Aiming its luxury apartment developments at upwardly mobile young professionals, Duke Inc. knows what a market will bear in terms of expenses, such as land costs. The company builds primarily in Austin, Houston, San Antonio and Dallas.
“The last thing we can afford to do is go into a market that is overbuilt and overpriced,” Vice President Rob Stone says. “I see Dallas as both. There’s so much production going on.”
Stone uses his experience with a project in Dallas as an example. “I was able to offer $30 a square foot for an apartment site, and somebody came in and paid almost $50 a square foot for the dirt,” he recalls. “So do the math. That’s pretty aggressive, and the dirt is still sitting there. They haven’t done anything on it. I don’t know if they realized they paid too much. I’m just glad they were able to justify their number. I couldn’t do it. Timing is critical. If I had paid that much money and I wasn’t building on it soon after I bought it, I’d be looking for another line of work.”
Stone does not see those escalating prices elsewhere in Texas. “Austin and Houston have so much demand with corporate relocation, the oil and gas industry, the University of Texas and all the other schools,” he reports.
Duke Inc. develops and builds high-quality multifamily communities. It has built more than 20,000 apartment homes across the Southwest. “In our current form, we are what you would call a merchant builder with an emphasis on design/build,” Stone explains. “We find the dirt and we market the deal. Fortunately, we have an investment group that likes our program. In the end, they own it and they operate it, and we go out and find another deal.”
Based in Dallas and celebrating its 40th anniversary, the family owned business completed luxury garden apartments named Ten Oaks in Austin last June and Ten Pines in Houston at the end of 2013. “It’s basically done, but we’re always trying to make it look a little better,” Stone adds. “We’re tweaking a few things.”
Duke Inc. uses 50 to 60 subcontractors for 95 percent of a project’s construction. It chooses amenities that ease tenants’ lifestyles.
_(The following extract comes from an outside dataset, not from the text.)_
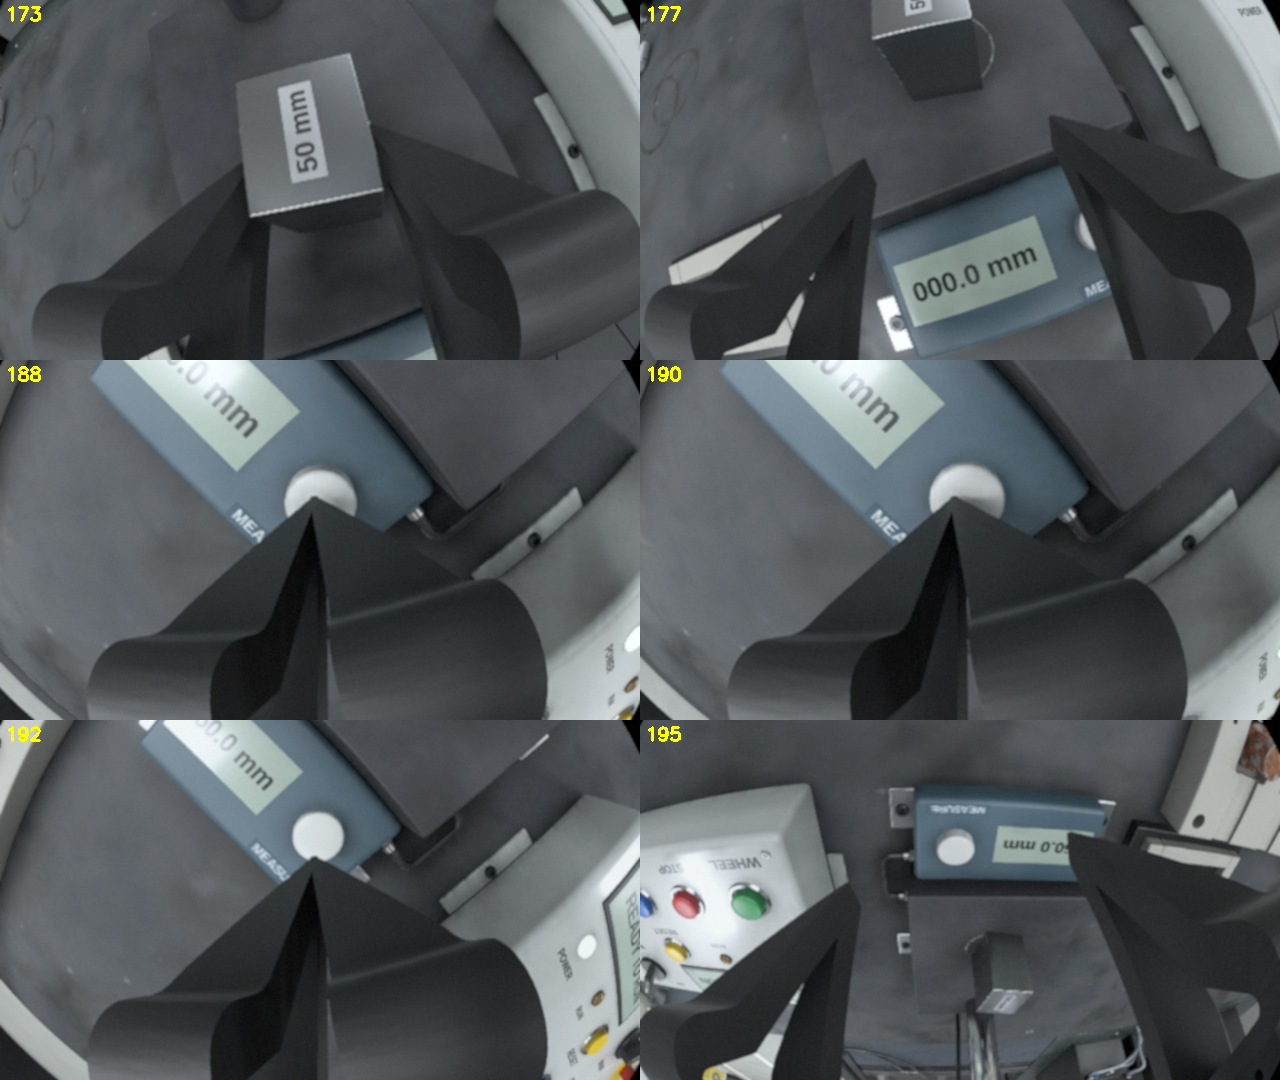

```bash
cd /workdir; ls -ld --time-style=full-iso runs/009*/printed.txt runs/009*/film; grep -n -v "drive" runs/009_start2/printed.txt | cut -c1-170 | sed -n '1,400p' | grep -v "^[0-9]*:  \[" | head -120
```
“We call it ‘design for life,’” Stone says. “It’s so somebody can come home and not worry about going to the gym or getting their package at the post office. Our clubhouses are totally encompassing for the Wi-Fi, the Internet café. You can come in and hang out, socialize and be a part of a community. We want to get people out around the pool. We put in the resort-style pools. We’ll have the pergolas placed accordingly to help isolate from the Texas sun.”
Among the developments’ many amenities are a business center and pet parks. “We’ll have grilling areas out at the pool,” Stone says. “In one of our most recent developments in Houston, we’ve got covered parking in either free-standing garages that can be rented on a monthly basis or car ports. On one of our deals, we have actual storage units for people to rent so they don’t have to go offsite.”
Visibility and Access
The motto of “design for life” continually influences Duke Inc.’s developments. “Every site is different,” he says. “People live a certain way in Houston, but they live a different way in Austin. So you’ve got to be able to adapt and design these projects.”
One of Duke Inc.’s latest projects is 304 garden-style apartments in Round Rock, Texas. Stone estimates the breakdown of bedrooms in the units will be approximately 55 to 60 percent one-bedroom, 30 to 35 percent two-bedroom and the remainder three-bedroom. Construction is due for completion by the end of 2014.
When locating projects, besides location – such as the types of jobs, schools and amenities in the area – two other factors are of equal importance to Stone. “Access to me is critical – access and visibility,” he says. “It can be the most visible location in the world, but if I’m out in farm pasture, that’s a hard sell.”
For the future, Stone is considering geographic expansion. “I can see us doing something out of state, be it Arizona, Colorado or Oklahoma,” he predicts. “We’re not averse to going other places. It would just have to be the right opportunity and the right time.”
Duke Inc. founder R. Jerry Stone Jr., who is very active in the business, has handed day-to-day responsibilities to his son, who does not see expanding into other types of developments. “That’s all I know how to do – apartments,” the younger Stone says. “I learned how to ride a bike 22 years ago, and I hope I get to ride that bike for a long time.”